ST. GEORGE – Soltis Investment Advisors has partnered with Lunt Capita and Elkhorn Securities in the launch of an exchange trade fund that results in a low-volatility approach to traditional investing in Standard & Poor’s 500 index companies.
Soltis/Lunt are both recognized as thought leaders in their respective industries and worked together to enhance and implement a better U.S. “core” equity strategy, according to their news release issued Thursday.
“We are excited to partner with Elkhorn and Lunt as we invest in the Elkhorn Lunt Low Vol/High Beta Tactical ETF. We believe in low-volatility investing and continually finding more efficient ways to invest for our clients,” Soltis president, CEO and CIO Hal Anderson said. “We recognize managing risk is just as, if not more important than, managing return. We believe this ETF offers a better way to be invested in U.S. Large cap equities. The fund will serve as a long-term core component of our U.S. large-cap equity strategy.”

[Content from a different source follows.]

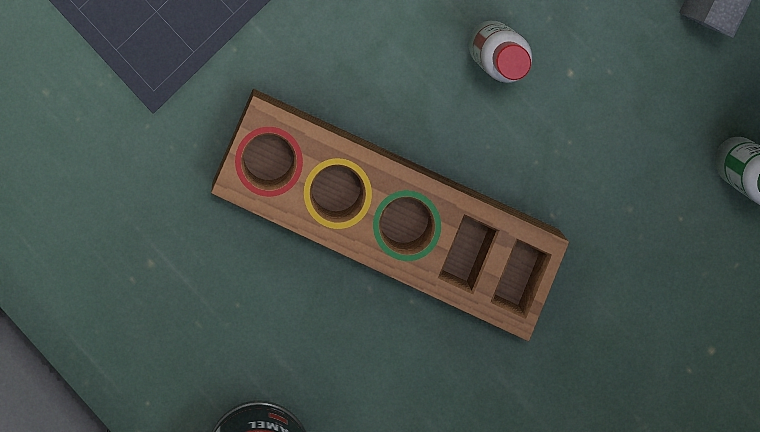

As investors look for alternatives to active large-cap managers, LVHB offers a simple, yet dynamic low-volatility rotation strategy. According to the latest S&P Indices versus Active report published by S&P, less than 12 percent of active managers within the U.S. large-cap core mutual funds category have outperformed the S&P 500 index over the last 10 years.
“Low-volatility strategies have become popular in the past several years, but recent underperformance has shown investors that low-volatility isn’t always the best place to be,” Elkhorn CEO Ben Fulton said. “Factors, including low-volatility, have their own season and Lunt Capital’s strategy allows investors to tactically rotate between low-volatility and high-beta stocks within the tax-efficient ETF structure.”
Ed. CORRECTION Oct. 31, 11:49 a.m.: LVHB holds stocks and trades; it does not hold bonds and commodities. This report’s second paragraph has been corrected accordingly.